Belum lagi para tokoh sastrawan, pengarang roman, novel, para kritikus sastra dan sebagainya. Mereka banyak menyumbang pengetahuan literasi khususnya kepada masyarakat Indonesia. Dan ini datanya ada, para tokoh-tokoh sastra Indonesia mereka punya karya dan diakui dunia.
Pertanyaannya, kenapa UNESCO tidak mengambil sumber riset dari para tokoh tersebut? Sebaliknya menyoroti realitas masyarakat yang hidup di tempat-tempat yang tidak punya, atau bahkan kurang mendapatkan akses dunia literasi. Atau UNESCO mengacu kepada trend hidup masyarakt yang notabene-nya senang ber-handphone dari pada memegang buku. Seperti sebuah ketimpangan penelitian.
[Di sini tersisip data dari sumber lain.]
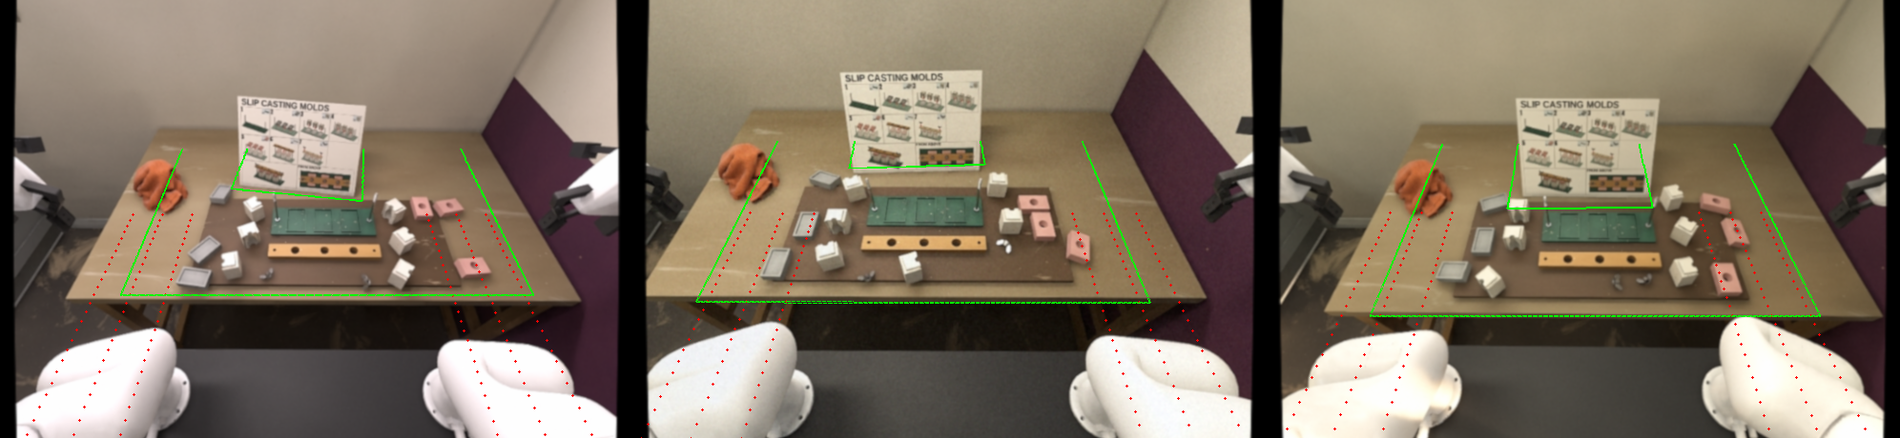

Apabila demikian, maka bisa dikatakan hasil riset UNESCO dapat persoalkan dan semestinya memperbaiki indikator penelitian dan penilaian terhadap object literasi. Masyarakat Indonesia pada satu sisi memang masih belum terlalu bersahabat dengan dunia literasi. Namun itu bukan ukuran secara holistik untuk menghukumi secara umun atas fenomena yang tidak baik ini.
Sebagai informasi, Gerakan literasi di Indonesia saat ini sedang trend-nya yaitu; mengajak masyarakat untuk ‘mlek literasi’ secara sadar. Gerakan literasi sekarang sedang marak digalakkan, mungkin karena sindiran UNESCO, sehingga dihakimi sebagai sebuah kebenaran yang nyaris dapat diterima.
Pada sudut pendang berbeda, masyarakat kita memang perlu berbenah dalam hal literasi. Sehingga dimungkinkan akan mnenjadi bangsa yang mampu bersaing dari bangsa-bangsa maju sepert bangsa lainnya. Semoga Gerakan literasi semakin marak digalakkan ditengah krisis literasi yang melanda generasi Indonesia saat ini.
Lakon pengetahuan literasi masyarakat Indonesia itu tinggi. Bukan sekadar menampik acuan UNESCO, untuk memberikan argumentasi penolakan. Sebaliknya, sebagai sebuah fakta real yang tidak bisa dipungkiri kebenarannya. Bahwa literasi kita adalah maju bukan mundur atau rendah.